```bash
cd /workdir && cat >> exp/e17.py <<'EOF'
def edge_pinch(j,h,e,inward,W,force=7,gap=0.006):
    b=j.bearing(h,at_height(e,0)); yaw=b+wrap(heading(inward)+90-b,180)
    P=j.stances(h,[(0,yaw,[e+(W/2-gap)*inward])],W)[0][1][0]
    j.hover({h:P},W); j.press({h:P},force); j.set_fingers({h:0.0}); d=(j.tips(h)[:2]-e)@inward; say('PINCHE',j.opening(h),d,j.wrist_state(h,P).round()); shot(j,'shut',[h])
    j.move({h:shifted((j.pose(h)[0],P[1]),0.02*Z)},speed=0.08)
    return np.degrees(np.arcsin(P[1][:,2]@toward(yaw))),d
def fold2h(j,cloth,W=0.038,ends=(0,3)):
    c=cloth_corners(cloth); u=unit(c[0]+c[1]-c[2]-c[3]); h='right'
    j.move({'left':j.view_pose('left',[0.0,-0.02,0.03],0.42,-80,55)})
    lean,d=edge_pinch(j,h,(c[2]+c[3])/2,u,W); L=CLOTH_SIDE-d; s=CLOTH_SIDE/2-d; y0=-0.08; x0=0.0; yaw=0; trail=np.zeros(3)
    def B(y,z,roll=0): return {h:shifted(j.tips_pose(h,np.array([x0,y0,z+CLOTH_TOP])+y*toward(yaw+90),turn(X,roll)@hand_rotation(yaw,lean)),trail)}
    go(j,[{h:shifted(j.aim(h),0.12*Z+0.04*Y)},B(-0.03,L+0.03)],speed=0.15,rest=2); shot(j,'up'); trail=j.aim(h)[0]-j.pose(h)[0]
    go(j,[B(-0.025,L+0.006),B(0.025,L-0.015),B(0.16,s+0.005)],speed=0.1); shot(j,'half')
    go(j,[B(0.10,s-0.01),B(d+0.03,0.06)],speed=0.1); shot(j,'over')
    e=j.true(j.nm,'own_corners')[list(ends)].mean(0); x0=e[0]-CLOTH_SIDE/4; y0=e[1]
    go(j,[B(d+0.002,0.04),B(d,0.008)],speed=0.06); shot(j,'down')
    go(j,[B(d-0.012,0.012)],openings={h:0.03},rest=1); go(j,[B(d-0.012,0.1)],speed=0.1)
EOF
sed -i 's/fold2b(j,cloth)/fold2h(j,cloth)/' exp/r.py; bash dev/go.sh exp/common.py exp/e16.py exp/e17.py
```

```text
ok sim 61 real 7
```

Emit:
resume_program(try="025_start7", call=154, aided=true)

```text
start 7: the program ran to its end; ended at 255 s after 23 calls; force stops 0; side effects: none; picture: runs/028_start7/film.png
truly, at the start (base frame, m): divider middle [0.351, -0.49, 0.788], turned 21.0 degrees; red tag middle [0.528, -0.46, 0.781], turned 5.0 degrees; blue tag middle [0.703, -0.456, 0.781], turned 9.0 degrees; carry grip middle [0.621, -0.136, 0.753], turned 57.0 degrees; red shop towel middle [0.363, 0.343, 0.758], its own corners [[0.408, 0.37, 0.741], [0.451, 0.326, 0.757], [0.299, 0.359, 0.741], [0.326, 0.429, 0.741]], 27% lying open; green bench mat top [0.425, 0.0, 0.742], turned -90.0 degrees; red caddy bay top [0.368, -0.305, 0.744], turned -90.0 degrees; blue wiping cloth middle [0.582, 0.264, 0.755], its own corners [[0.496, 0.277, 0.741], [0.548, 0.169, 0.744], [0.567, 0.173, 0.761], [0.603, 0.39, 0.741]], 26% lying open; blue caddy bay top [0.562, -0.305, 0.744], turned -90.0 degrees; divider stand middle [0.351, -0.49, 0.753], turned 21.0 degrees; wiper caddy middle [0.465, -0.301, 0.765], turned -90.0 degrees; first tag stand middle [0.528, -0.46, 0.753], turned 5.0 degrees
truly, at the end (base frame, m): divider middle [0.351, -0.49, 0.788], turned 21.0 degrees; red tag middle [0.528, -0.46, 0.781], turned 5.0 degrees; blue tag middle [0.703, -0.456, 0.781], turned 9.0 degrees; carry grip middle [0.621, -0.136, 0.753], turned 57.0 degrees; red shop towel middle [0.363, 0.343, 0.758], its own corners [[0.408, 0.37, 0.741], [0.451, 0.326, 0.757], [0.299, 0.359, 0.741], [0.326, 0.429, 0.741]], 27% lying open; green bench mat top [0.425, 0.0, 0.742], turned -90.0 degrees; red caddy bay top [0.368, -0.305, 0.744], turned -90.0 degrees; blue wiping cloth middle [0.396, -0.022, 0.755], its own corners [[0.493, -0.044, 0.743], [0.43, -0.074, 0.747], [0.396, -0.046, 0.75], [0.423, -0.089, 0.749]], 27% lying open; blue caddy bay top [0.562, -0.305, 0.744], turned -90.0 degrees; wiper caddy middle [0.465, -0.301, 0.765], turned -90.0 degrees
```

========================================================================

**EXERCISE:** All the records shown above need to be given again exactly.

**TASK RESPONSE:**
```bash
cd /workdir && cat >> exp/e17.py <<'EOF'
def edge_pinch(j,h,e,inward,W,force=7,gap=0.006):
    b=j.bearing(h,at_height(e,0)); yaw=b+wrap(heading(inward)+90-b,180)
    P=j.stances(h,[(0,yaw,[e+(W/2-gap)*inward])],W)[0][1][0]
    j.hover({h:P},W); j.press({h:P},force); j.set_fingers({h:0.0}); d=(j.tips(h)[:2]-e)@inward; say('PINCHE',j.opening(h),d,j.wrist_state(h,P).round()); shot(j,'shut',[h])
    j.move({h:shifted((j.pose(h)[0],P[1]),0.02*Z)},speed=0.08)
    return np.degrees(np.arcsin(P[1][:,2]@toward(yaw))),d
def fold2h(j,cloth,W=0.038,ends=(0,3)):
    c=cloth_corners(cloth); u=unit(c[0]+c[1]-c[2]-c[3]); h='right'
    j.move({'left':j.view_pose('left',[0.0,-0.02,0.03],0.42,-80,55)})
    lean,d=edge_pinch(j,h,(c[2]+c[3])/2,u,W); L=CLOTH_SIDE-d; s=CLOTH_SIDE/2-d; y0=-0.08; x0=0.0; yaw=0; trail=np.zeros(3)
    def B(y,z,roll=0): return {h:shifted(j.tips_pose(h,np.array([x0,y0,z+CLOTH_TOP])+y*toward(yaw+90),turn(X,roll)@hand_rotation(yaw,lean)),trail)}
    go(j,[{h:shifted(j.aim(h),0.12*Z+0.04*Y)},B(-0.03,L+0.03)],speed=0.15,rest=2); shot(j,'up'); trail=j.aim(h)[0]-j.pose(h)[0]
    go(j,[B(-0.025,L+0.006),B(0.025,L-0.015),B(0.16,s+0.005)],speed=0.1); shot(j,'half')
    go(j,[B(0.10,s-0.01),B(d+0.03,0.06)],speed=0.1); shot(j,'over')
    e=j.true(j.nm,'own_corners')[list(ends)].mean(0); x0=e[0]-CLOTH_SIDE/4; y0=e[1]
    go(j,[B(d+0.002,0.04),B(d,0.008)],speed=0.06); shot(j,'down')
    go(j,[B(d-0.012,0.012)],openings={h:0.03},rest=1); go(j,[B(d-0.012,0.1)],speed=0.1)
EOF
sed -i 's/fold2b(j,cloth)/fold2h(j,cloth)/' exp/r.py; bash dev/go.sh exp/common.py exp/e16.py exp/e17.py
```

```text
ok sim 61 real 7
```

Emit:
resume_program(try="025_start7", call=154, aided=true)

```text
start 7: the program ran to its end; ended at 255 s after 23 calls; force stops 0; side effects: none; picture: runs/028_start7/film.png
truly, at the start (base frame, m): divider middle [0.351, -0.49, 0.788], turned 21.0 degrees; red tag middle [0.528, -0.46, 0.781], turned 5.0 degrees; blue tag middle [0.703, -0.456, 0.781], turned 9.0 degrees; carry grip middle [0.621, -0.136, 0.753], turned 57.0 degrees; red shop towel middle [0.363, 0.343, 0.758], its own corners [[0.408, 0.37, 0.741], [0.451, 0.326, 0.757], [0.299, 0.359, 0.741], [0.326, 0.429, 0.741]], 27% lying open; green bench mat top [0.425, 0.0, 0.742], turned -90.0 degrees; red caddy bay top [0.368, -0.305, 0.744], turned -90.0 degrees; blue wiping cloth middle [0.582, 0.264, 0.755], its own corners [[0.496, 0.277, 0.741], [0.548, 0.169, 0.744], [0.567, 0.173, 0.761], [0.603, 0.39, 0.741]], 26% lying open; blue caddy bay top [0.562, -0.305, 0.744], turned -90.0 degrees; divider stand middle [0.351, -0.49, 0.753], turned 21.0 degrees; wiper caddy middle [0.465, -0.301, 0.765], turned -90.0 degrees; first tag stand middle [0.528, -0.46, 0.753], turned 5.0 degrees
truly, at the end (base frame, m): divider middle [0.351, -0.49, 0.788], turned 21.0 degrees; red tag middle [0.528, -0.46, 0.781], turned 5.0 degrees; blue tag middle [0.703, -0.456, 0.781], turned 9.0 degrees; carry grip middle [0.621, -0.136, 0.753], turned 57.0 degrees; red shop towel middle [0.363, 0.343, 0.758], its own corners [[0.408, 0.37, 0.741], [0.451, 0.326, 0.757], [0.299, 0.359, 0.741], [0.326, 0.429, 0.741]], 27% lying open; green bench mat top [0.425, 0.0, 0.742], turned -90.0 degrees; red caddy bay top [0.368, -0.305, 0.744], turned -90.0 degrees; blue wiping cloth middle [0.396, -0.022, 0.755], its own corners [[0.493, -0.044, 0.743], [0.43, -0.074, 0.747], [0.396, -0.046, 0.75], [0.423, -0.089, 0.749]], 27% lying open; blue caddy bay top [0.562, -0.305, 0.744], turned -90.0 degrees; wiper caddy middle [0.465, -0.301, 0.765], turned -90.0 degrees
```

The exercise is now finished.